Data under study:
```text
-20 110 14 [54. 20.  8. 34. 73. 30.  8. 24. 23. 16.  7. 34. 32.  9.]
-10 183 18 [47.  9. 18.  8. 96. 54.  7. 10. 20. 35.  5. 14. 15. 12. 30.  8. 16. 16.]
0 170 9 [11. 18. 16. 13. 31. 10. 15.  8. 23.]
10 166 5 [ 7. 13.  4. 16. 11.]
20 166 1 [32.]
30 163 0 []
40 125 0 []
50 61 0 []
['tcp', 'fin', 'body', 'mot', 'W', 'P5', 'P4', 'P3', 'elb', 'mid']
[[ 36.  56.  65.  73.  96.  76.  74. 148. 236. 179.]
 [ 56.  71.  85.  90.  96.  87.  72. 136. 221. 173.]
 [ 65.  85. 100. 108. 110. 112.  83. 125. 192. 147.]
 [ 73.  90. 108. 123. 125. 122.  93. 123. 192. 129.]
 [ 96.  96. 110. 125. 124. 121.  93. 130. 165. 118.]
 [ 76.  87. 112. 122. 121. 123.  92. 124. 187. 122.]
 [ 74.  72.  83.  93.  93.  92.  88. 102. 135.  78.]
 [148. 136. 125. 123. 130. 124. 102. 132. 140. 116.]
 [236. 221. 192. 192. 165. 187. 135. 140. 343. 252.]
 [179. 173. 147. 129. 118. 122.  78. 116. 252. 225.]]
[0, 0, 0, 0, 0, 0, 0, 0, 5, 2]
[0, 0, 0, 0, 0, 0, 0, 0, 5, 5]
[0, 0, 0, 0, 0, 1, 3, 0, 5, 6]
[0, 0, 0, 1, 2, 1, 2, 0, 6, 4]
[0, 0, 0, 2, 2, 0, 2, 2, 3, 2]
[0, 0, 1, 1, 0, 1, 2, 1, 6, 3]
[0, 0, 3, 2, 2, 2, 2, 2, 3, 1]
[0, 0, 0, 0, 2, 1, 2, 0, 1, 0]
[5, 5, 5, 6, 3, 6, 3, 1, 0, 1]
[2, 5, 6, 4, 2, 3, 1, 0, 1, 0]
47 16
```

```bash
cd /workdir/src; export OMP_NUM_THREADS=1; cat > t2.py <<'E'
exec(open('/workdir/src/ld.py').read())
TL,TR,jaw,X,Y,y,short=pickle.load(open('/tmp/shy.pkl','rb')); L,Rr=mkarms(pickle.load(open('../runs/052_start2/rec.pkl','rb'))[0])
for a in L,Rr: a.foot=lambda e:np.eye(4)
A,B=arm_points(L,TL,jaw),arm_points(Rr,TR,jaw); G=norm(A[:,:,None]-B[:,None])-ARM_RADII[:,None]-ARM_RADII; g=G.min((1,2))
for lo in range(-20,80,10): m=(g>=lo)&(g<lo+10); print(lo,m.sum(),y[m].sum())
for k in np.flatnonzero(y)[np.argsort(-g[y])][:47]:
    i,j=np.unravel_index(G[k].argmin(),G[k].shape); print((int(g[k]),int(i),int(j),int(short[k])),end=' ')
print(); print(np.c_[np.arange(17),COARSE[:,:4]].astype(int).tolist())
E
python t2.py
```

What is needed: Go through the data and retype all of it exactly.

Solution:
```text
-20 110 14 [54. 20.  8. 34. 73. 30.  8. 24. 23. 16.  7. 34. 32.  9.]
-10 183 18 [47.  9. 18.  8. 96. 54.  7. 10. 20. 35.  5. 14. 15. 12. 30.  8. 16. 16.]
0 170 9 [11. 18. 16. 13. 31. 10. 15.  8. 23.]
10 166 5 [ 7. 13.  4. 16. 11.]
20 166 1 [32.]
30 163 0 []
40 125 0 []
50 61 0 []
['tcp', 'fin', 'body', 'mot', 'W', 'P5', 'P4', 'P3', 'elb', 'mid']
[[ 36.  56.  65.  73.  96.  76.  74. 148. 236. 179.]
 [ 56.  71.  85.  90.  96.  87.  72. 136. 221. 173.]
 [ 65.  85. 100. 108. 110. 112.  83. 125. 192. 147.]
 [ 73.  90. 108. 123. 125. 122.  93. 123. 192. 129.]
 [ 96.  96. 110. 125. 124. 121.  93. 130. 165. 118.]
 [ 76.  87. 112. 122. 121. 123.  92. 124. 187. 122.]
 [ 74.  72.  83.  93.  93.  92.  88. 102. 135.  78.]
 [148. 136. 125. 123. 130. 124. 102. 132. 140. 116.]
 [236. 221. 192. 192. 165. 187. 135. 140. 343. 252.]
 [179. 173. 147. 129. 118. 122.  78. 116. 252. 225.]]
[0, 0, 0, 0, 0, 0, 0, 0, 5, 2]
[0, 0, 0, 0, 0, 0, 0, 0, 5, 5]
[0, 0, 0, 0, 0, 1, 3, 0, 5, 6]
[0, 0, 0, 1, 2, 1, 2, 0, 6, 4]
[0, 0, 0, 2, 2, 0, 2, 2, 3, 2]
[0, 0, 1, 1, 0, 1, 2, 1, 6, 3]
[0, 0, 3, 2, 2, 2, 2, 2, 3, 1]
[0, 0, 0, 0, 2, 1, 2, 0, 1, 0]
[5, 5, 5, 6, 3, 6, 3, 1, 0, 1]
[2, 5, 6, 4, 2, 3, 1, 0, 1, 0]
47 16
```

```bash
cd /workdir/src; export OMP_NUM_THREADS=1; cat > t2.py <<'E'
exec(open('/workdir/src/ld.py').read())
TL,TR,jaw,X,Y,y,short=pickle.load(open('/tmp/shy.pkl','rb')); L,Rr=mkarms(pickle.load(open('../runs/052_start2/rec.pkl','rb'))[0])
for a in L,Rr: a.foot=lambda e:np.eye(4)
A,B=arm_points(L,TL,jaw),arm_points(Rr,TR,jaw); G=norm(A[:,:,None]-B[:,None])-ARM_RADII[:,None]-ARM_RADII; g=G.min((1,2))
for lo in range(-20,80,10): m=(g>=lo)&(g<lo+10); print(lo,m.sum(),y[m].sum())
for k in np.flatnonzero(y)[np.argsort(-g[y])][:47]:
    i,j=np.unravel_index(G[k].argmin(),G[k].shape); print((int(g[k]),int(i),int(j),int(short[k])),end=' ')
print(); print(np.c_[np.arange(17),COARSE[:,:4]].astype(int).tolist())
E
python t2.py
```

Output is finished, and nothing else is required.